« Dans les écailles de sardines » – Anne-Sophie Subilia

Midi percute notre table à tréteaux. Elle est prodigieuse dans sa pente, avec son chien dessous et les guirlandes qui bavent en zigzag. Les couleurs en crépon nous tombent sur les épaules, et l’heure s’échappe de toutes les églises alentour. Pas loin, des doigts de maître tournent déjà nos sardines sur la braise.

Rua Vicente Borga. Comme un goulet, avec ses quelques chaises en plastique et son barbecue de fortune planté dans les pavés. Un écriteau annonce à la craie le banquet à venir : sardinhas assadas, poulet, poulpe, doces de amêndoa… Les napperons de papier s’ornent sans plus attendre. Corbeilles, assiettes, soucoupes, notre hôte parcourt la ruelle, la toque lumineuse. Pichet de vin rosé, mouchetures d’huile. Elle verse du nouveau charbon.

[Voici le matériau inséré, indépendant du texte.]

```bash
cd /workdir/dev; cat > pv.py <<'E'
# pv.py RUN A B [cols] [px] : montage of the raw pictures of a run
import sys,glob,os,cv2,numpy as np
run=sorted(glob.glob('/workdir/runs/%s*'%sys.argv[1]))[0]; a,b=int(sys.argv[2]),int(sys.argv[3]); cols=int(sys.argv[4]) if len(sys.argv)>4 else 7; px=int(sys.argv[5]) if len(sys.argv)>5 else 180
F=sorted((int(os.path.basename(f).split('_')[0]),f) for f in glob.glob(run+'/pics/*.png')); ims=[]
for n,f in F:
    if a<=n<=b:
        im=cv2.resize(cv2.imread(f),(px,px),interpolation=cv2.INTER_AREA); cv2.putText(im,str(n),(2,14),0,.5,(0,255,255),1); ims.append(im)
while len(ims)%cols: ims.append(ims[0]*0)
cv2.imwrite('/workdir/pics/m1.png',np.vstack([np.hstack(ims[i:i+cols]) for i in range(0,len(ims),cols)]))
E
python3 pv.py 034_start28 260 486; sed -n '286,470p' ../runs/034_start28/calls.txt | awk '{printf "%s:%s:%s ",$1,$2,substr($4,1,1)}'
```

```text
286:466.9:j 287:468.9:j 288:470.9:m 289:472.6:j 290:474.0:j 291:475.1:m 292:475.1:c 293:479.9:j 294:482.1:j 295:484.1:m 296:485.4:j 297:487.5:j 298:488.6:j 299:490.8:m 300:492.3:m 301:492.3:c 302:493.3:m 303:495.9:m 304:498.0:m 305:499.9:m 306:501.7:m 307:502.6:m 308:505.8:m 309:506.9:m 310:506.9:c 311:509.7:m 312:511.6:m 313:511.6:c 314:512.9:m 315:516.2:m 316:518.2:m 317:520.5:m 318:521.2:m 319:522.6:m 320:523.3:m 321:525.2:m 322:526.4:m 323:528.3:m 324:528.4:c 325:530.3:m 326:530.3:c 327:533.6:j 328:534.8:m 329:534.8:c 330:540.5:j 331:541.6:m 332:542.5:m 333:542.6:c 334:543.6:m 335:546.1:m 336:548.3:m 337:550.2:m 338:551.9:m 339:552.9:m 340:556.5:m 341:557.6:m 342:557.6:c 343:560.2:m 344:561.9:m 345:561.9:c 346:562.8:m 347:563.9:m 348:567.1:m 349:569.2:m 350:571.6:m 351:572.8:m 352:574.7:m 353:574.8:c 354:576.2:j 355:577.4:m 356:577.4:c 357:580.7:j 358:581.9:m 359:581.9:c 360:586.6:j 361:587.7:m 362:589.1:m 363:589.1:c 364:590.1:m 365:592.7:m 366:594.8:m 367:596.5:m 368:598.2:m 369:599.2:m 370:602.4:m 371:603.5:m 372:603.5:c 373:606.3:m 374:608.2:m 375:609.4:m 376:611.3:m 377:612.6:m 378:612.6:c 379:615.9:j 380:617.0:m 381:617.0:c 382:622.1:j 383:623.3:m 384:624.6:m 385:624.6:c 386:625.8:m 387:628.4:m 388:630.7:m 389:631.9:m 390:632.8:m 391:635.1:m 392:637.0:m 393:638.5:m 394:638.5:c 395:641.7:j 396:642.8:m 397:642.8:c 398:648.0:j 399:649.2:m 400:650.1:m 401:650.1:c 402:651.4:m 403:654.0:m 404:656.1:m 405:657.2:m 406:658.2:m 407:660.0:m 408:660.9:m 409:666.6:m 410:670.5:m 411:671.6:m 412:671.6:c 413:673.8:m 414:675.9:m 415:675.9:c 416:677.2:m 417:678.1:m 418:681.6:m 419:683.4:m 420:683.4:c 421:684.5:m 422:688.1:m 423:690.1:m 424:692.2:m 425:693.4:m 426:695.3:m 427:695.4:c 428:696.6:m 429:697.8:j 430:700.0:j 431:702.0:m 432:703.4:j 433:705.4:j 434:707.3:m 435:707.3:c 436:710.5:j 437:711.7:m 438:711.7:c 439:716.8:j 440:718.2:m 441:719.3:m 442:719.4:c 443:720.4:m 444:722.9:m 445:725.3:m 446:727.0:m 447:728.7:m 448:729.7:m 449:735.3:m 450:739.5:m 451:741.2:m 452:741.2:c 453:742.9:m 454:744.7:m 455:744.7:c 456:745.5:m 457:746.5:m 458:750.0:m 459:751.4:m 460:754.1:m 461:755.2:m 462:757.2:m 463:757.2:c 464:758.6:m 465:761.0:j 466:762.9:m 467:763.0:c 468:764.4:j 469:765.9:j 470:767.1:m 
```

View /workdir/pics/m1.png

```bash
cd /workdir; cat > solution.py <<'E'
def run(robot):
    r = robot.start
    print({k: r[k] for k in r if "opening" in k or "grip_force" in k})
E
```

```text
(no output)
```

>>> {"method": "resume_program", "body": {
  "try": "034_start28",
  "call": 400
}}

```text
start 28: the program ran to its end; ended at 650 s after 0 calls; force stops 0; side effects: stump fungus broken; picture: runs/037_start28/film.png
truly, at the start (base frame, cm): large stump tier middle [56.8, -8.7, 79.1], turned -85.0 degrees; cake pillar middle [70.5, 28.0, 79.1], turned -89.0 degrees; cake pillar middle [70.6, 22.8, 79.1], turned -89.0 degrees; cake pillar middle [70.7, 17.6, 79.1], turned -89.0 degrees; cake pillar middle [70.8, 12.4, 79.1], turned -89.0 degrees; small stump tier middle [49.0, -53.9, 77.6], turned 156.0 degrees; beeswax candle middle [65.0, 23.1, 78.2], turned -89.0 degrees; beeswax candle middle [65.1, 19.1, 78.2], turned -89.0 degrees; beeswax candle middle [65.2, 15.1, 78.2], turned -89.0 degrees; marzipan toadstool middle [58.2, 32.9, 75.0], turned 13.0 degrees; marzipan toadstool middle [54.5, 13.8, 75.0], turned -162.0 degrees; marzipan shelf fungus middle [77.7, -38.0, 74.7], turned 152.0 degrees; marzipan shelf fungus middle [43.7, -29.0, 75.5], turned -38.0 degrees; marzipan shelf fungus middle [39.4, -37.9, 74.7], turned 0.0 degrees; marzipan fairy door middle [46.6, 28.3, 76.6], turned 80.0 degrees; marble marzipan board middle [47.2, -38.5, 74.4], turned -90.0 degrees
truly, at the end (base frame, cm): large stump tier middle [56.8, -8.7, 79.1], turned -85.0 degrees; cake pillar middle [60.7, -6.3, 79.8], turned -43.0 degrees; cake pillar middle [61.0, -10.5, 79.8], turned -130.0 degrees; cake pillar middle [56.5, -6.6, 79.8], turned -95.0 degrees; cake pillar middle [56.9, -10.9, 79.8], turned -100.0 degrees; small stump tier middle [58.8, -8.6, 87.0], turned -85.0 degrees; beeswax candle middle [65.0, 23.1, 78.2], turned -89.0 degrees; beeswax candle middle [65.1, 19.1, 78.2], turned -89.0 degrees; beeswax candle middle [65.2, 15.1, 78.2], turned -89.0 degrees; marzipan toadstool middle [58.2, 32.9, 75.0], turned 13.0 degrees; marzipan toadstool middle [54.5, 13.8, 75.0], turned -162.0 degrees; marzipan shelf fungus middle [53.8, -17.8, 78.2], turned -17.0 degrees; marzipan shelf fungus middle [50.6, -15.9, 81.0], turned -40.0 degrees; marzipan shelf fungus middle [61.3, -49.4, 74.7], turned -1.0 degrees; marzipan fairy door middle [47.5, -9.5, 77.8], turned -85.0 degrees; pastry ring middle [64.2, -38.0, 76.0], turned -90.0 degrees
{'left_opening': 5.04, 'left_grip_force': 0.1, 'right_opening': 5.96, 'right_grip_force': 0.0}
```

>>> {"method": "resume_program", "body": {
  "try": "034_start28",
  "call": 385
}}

La fumée enrobe le gril et grossit. Elle ne s’effiloche pas par-dessus toits et tuiles qui cascadent en pente vive jusqu’au Tage ; elle choisit plutôt d’infiltrer en étoile les ruelles. Elle s’y répand, s’acoquine avec les cheveux, les plantes, et rameute à elle seule d’autres convives, animaux, artisans, boulanger, postier, trio de fillettes, grappes d’ouvriers et de femmes menues dans leurs robes, les anciennes ménines du tableau... De nouvelles mains prennent soin maintenant du poisson sur le gril, qui sert aussi d’allume-cigarettes.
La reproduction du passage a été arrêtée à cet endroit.